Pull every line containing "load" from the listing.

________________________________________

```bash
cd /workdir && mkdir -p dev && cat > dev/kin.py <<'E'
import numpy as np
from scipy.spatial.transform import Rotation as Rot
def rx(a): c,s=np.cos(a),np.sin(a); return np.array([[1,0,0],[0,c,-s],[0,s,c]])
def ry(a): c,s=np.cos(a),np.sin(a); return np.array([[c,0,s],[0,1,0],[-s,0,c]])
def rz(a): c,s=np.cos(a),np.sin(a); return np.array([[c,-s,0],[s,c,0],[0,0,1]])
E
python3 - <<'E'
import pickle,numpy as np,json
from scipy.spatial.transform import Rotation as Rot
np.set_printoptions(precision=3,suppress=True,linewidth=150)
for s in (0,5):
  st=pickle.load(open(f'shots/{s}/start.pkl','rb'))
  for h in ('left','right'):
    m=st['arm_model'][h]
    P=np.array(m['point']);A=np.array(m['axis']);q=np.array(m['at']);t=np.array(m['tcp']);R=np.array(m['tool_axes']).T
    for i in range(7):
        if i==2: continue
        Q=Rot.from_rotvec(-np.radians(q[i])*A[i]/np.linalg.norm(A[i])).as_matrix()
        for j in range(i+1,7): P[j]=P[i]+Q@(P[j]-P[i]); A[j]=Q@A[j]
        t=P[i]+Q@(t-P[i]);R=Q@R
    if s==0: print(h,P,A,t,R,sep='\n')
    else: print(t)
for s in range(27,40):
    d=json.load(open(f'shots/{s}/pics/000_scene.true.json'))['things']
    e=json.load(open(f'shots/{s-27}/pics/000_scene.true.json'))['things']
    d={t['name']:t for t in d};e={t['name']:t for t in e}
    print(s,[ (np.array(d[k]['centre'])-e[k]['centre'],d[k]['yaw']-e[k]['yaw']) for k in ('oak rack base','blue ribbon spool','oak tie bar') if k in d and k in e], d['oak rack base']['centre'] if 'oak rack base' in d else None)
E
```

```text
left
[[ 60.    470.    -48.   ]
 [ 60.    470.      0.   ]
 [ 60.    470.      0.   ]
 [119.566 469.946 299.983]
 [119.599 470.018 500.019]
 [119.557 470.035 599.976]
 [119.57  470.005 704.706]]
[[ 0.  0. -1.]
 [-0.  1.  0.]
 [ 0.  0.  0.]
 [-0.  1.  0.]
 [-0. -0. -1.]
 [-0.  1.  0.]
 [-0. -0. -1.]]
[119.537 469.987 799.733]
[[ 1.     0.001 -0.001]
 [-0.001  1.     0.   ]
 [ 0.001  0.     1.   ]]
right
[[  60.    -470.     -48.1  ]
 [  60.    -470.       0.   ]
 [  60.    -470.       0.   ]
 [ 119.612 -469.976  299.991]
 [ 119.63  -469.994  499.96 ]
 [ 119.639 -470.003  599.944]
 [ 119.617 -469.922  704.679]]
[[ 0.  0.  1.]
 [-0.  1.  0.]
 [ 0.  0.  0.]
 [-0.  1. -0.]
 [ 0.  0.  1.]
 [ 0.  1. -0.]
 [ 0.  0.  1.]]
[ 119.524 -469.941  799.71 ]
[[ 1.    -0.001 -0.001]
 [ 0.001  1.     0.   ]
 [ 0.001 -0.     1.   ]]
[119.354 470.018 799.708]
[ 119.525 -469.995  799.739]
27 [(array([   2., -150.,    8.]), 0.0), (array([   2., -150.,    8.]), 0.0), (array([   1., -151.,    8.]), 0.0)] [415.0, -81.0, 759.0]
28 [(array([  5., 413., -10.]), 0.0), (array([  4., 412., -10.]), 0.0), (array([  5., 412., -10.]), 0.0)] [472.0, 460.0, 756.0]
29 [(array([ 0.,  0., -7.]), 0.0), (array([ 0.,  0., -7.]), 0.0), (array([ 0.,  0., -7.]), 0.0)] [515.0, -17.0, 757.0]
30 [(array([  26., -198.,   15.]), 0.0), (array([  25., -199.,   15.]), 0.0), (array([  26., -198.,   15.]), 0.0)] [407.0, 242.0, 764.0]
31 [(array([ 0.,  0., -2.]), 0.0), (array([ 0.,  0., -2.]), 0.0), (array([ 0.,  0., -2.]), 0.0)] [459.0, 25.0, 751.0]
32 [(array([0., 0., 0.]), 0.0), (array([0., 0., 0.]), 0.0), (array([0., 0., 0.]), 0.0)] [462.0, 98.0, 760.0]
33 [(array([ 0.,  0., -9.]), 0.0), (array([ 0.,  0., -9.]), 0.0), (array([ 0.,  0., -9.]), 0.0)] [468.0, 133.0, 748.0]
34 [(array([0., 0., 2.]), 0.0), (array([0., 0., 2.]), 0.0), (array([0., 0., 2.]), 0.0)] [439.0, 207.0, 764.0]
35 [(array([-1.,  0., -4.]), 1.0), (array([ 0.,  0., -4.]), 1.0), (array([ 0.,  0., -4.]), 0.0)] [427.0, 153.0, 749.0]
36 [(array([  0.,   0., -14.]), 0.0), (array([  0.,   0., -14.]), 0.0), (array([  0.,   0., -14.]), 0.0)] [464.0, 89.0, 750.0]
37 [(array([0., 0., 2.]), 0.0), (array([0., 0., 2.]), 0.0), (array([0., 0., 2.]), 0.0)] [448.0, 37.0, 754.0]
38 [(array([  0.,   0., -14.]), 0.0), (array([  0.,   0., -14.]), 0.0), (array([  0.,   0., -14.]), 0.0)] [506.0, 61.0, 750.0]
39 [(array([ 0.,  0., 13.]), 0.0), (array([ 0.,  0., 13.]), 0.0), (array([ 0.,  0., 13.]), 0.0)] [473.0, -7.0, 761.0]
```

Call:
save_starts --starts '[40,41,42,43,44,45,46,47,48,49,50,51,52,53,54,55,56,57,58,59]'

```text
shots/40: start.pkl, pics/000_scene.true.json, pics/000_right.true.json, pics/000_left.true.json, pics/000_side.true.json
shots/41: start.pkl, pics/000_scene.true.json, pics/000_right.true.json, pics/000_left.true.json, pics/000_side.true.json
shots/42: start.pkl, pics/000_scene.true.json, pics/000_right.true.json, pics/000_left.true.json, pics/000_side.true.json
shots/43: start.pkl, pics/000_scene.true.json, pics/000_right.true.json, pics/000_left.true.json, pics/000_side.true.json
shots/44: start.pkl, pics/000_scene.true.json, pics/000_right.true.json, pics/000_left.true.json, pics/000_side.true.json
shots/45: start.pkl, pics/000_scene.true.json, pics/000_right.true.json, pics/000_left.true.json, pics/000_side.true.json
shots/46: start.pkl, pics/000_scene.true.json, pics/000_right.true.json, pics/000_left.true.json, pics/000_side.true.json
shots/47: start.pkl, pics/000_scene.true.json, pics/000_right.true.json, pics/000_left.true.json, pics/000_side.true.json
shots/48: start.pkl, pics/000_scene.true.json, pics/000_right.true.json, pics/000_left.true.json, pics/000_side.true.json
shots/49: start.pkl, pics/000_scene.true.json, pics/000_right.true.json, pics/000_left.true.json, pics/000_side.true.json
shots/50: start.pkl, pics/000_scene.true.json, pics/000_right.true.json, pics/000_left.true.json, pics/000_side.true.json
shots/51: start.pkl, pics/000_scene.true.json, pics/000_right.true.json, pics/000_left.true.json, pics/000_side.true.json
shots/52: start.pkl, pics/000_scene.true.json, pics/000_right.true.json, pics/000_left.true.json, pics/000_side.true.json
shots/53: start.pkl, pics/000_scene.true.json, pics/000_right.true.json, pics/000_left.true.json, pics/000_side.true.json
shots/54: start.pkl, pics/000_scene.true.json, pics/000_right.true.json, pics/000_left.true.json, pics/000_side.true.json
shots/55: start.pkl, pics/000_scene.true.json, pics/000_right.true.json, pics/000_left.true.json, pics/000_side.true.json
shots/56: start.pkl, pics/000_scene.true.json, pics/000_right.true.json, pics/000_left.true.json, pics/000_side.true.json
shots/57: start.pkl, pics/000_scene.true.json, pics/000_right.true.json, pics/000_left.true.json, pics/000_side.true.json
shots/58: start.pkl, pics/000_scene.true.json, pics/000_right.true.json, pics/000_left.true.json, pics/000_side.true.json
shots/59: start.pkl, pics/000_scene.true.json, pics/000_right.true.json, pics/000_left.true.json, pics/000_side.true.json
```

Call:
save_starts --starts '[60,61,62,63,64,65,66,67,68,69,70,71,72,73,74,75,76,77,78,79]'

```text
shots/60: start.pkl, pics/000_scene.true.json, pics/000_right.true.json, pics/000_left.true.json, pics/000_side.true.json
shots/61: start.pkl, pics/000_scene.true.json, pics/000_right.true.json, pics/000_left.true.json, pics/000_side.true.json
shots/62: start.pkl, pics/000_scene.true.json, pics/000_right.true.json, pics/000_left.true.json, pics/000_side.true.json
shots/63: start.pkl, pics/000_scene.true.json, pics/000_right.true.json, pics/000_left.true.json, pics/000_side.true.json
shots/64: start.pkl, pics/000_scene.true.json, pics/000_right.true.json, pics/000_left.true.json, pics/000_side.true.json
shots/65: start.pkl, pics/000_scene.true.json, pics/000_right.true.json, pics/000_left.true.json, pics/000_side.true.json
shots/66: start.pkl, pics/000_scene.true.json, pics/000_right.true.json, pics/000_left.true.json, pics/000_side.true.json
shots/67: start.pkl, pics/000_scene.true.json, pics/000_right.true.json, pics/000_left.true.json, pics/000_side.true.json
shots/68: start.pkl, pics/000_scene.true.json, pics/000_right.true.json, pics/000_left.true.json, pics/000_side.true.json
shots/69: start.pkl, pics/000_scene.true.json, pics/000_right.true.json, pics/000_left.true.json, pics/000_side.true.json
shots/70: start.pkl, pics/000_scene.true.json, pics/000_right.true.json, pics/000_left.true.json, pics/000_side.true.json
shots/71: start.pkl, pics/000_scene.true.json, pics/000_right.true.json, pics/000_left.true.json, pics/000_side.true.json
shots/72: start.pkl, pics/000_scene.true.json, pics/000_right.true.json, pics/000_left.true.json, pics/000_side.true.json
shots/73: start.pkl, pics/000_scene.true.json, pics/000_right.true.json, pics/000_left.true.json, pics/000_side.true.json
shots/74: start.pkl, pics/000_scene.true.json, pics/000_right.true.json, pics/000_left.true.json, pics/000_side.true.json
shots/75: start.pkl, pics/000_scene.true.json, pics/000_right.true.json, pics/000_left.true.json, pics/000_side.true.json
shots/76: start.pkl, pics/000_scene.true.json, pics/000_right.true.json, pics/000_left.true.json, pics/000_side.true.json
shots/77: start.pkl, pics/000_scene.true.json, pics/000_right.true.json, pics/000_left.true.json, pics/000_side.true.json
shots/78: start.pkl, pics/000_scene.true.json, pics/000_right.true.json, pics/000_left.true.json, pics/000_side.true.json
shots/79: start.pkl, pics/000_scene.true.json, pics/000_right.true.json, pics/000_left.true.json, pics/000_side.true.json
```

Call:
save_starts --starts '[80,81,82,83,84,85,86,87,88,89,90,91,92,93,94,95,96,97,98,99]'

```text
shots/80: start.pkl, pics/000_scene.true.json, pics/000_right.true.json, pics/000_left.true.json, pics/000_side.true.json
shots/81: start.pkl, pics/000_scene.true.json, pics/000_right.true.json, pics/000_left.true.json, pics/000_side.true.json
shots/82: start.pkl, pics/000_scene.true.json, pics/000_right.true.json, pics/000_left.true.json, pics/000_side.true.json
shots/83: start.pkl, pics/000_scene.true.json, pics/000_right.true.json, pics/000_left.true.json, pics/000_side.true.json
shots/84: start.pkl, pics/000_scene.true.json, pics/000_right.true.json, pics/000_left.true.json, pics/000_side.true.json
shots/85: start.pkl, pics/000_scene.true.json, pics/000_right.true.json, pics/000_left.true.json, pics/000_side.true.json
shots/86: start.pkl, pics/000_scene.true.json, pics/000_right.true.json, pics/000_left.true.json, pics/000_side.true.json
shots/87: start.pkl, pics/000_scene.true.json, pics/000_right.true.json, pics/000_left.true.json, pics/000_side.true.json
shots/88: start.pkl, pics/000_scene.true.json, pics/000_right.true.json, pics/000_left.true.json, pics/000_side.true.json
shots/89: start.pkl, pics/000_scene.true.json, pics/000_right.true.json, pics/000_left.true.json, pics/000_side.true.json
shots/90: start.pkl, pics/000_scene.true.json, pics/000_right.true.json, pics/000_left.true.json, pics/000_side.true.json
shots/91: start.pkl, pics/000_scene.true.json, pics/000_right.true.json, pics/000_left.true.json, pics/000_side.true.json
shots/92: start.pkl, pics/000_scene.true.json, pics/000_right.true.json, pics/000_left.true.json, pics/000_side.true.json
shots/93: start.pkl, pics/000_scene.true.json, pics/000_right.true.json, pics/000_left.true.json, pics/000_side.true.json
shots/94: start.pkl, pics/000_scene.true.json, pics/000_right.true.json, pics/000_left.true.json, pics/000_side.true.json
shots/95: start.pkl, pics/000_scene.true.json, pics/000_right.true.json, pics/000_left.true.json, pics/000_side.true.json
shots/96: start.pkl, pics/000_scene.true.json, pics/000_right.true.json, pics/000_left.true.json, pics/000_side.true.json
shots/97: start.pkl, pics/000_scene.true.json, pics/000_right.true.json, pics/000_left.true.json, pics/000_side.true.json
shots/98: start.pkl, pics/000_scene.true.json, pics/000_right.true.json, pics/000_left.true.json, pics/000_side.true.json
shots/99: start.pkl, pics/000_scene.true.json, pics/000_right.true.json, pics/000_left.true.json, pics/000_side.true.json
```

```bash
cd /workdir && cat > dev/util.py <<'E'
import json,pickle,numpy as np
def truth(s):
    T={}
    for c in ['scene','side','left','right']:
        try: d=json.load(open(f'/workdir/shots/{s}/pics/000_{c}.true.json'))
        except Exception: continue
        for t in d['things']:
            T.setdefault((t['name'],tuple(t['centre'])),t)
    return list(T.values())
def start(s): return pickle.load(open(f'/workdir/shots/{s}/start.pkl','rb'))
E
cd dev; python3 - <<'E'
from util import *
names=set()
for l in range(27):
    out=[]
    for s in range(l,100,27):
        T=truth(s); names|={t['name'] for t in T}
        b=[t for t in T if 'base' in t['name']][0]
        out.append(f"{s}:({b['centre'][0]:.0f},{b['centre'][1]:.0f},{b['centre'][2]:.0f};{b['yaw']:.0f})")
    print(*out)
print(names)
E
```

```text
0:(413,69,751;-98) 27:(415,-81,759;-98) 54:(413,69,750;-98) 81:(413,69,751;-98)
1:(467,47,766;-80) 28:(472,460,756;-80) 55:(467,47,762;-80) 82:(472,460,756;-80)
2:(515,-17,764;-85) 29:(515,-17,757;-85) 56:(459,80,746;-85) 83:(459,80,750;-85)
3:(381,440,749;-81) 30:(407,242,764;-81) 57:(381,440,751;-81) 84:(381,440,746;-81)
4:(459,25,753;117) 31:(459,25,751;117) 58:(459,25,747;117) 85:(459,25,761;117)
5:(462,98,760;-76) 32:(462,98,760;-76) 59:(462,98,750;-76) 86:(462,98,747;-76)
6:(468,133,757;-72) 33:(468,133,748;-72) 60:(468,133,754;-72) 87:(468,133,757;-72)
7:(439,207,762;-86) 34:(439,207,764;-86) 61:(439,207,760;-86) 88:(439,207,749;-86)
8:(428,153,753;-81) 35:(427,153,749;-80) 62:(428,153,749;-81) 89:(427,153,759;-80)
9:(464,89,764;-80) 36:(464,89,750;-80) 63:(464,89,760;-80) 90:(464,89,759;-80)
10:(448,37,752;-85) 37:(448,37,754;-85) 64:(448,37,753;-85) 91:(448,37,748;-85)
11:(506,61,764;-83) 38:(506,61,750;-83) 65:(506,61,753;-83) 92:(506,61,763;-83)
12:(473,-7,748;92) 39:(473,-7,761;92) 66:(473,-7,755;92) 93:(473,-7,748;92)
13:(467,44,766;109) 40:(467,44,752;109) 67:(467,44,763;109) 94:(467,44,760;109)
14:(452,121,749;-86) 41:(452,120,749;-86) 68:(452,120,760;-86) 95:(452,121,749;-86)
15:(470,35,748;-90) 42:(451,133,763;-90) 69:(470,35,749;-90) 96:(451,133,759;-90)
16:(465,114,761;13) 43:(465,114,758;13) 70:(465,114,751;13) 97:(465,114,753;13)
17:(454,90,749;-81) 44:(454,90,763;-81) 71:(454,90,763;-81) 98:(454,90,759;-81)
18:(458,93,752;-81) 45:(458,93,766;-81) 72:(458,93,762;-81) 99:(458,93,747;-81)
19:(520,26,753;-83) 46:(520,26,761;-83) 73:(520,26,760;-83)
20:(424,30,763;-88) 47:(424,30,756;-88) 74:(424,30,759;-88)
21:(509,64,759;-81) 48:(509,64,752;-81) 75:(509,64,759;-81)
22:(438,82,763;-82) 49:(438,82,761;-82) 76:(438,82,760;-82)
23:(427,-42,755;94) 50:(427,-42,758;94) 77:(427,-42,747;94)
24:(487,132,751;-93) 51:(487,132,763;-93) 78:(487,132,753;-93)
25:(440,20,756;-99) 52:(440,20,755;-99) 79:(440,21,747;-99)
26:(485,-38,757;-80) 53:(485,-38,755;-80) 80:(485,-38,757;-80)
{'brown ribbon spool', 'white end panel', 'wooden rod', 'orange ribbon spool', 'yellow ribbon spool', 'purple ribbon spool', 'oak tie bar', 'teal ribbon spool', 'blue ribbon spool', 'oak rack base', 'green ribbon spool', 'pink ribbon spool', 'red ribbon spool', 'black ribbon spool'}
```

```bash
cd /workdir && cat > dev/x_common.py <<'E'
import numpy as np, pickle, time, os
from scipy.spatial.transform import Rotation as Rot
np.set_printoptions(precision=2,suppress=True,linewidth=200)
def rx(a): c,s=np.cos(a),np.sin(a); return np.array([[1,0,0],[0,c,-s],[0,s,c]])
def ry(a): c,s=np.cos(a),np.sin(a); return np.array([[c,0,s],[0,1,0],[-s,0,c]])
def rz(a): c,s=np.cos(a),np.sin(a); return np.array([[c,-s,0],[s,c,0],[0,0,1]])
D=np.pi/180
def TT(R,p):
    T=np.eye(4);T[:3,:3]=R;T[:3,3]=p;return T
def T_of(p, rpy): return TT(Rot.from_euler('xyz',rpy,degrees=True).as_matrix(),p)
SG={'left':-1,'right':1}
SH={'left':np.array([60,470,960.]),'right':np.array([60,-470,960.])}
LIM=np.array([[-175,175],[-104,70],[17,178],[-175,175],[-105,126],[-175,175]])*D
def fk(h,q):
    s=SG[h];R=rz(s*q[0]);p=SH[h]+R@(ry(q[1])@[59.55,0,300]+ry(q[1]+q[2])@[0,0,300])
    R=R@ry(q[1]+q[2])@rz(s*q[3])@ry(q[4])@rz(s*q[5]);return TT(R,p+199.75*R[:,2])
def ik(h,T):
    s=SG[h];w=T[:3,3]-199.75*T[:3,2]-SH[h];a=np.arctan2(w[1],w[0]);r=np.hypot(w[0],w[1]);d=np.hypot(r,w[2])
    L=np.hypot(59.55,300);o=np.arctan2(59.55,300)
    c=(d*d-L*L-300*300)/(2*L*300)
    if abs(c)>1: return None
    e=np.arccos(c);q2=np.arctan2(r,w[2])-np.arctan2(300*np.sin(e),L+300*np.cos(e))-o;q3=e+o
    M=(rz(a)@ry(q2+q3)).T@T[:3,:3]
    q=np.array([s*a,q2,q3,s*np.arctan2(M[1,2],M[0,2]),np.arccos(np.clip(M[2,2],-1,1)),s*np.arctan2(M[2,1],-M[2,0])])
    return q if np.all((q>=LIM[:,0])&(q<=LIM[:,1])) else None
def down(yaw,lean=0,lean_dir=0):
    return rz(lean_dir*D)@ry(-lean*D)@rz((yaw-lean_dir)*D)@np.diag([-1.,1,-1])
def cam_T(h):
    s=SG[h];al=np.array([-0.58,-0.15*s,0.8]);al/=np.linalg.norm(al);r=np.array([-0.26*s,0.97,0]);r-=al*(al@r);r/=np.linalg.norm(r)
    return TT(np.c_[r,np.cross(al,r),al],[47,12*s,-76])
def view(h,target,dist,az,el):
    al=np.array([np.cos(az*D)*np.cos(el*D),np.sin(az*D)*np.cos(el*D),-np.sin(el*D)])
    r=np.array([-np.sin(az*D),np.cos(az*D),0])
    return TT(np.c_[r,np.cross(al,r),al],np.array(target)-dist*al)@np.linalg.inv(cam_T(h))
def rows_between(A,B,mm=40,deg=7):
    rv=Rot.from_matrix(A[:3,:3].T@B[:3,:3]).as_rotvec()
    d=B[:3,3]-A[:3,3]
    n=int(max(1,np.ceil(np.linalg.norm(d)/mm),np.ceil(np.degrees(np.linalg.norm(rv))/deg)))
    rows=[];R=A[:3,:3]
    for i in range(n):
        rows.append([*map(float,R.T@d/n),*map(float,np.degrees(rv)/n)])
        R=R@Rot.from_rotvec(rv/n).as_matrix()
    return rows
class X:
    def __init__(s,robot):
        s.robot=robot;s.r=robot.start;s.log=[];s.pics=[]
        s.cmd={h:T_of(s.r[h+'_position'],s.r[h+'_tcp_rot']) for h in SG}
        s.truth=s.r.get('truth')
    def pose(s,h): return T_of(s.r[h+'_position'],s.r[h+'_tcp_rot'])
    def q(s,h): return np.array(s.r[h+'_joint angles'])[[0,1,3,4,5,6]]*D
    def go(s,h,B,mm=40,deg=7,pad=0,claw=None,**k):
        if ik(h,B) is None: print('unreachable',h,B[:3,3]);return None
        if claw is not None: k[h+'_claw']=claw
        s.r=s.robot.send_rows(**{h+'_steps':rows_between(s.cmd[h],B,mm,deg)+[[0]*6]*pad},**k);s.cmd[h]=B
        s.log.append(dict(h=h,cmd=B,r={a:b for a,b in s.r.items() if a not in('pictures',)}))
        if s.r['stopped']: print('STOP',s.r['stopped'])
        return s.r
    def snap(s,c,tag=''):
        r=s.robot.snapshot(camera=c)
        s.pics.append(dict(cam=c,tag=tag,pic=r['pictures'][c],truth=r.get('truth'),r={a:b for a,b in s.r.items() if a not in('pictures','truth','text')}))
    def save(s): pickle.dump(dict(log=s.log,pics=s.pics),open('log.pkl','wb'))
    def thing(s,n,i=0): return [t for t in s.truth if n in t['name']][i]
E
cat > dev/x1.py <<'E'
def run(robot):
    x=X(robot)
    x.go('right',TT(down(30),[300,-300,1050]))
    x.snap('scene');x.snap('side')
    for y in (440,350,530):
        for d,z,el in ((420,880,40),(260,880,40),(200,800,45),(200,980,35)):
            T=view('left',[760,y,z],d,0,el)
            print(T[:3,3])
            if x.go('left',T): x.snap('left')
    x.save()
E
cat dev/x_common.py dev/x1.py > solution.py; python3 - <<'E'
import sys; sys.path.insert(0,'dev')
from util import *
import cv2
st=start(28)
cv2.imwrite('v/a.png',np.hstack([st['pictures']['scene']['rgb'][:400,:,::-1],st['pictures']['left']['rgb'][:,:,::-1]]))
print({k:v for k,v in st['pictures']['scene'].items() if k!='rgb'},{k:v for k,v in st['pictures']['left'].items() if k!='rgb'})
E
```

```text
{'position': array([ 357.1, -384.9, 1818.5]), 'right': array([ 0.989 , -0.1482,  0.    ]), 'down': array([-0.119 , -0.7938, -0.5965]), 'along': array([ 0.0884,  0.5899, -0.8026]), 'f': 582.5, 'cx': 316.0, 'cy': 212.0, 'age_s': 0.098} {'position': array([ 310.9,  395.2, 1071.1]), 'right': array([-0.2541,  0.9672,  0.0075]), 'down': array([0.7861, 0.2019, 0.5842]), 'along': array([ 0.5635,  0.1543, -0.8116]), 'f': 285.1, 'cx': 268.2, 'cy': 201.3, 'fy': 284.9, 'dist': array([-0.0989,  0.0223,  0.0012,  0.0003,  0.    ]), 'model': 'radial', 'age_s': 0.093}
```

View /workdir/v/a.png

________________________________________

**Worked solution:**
  st=pickle.load(open(f'shots/{s}/start.pkl','rb'))
    d=json.load(open(f'shots/{s}/pics/000_scene.true.json'))['things']
    e=json.load(open(f'shots/{s-27}/pics/000_scene.true.json'))['things']
        try: d=json.load(open(f'/workdir/shots/{s}/pics/000_{c}.true.json'))
def start(s): return pickle.load(open(f'/workdir/shots/{s}/start.pkl','rb'))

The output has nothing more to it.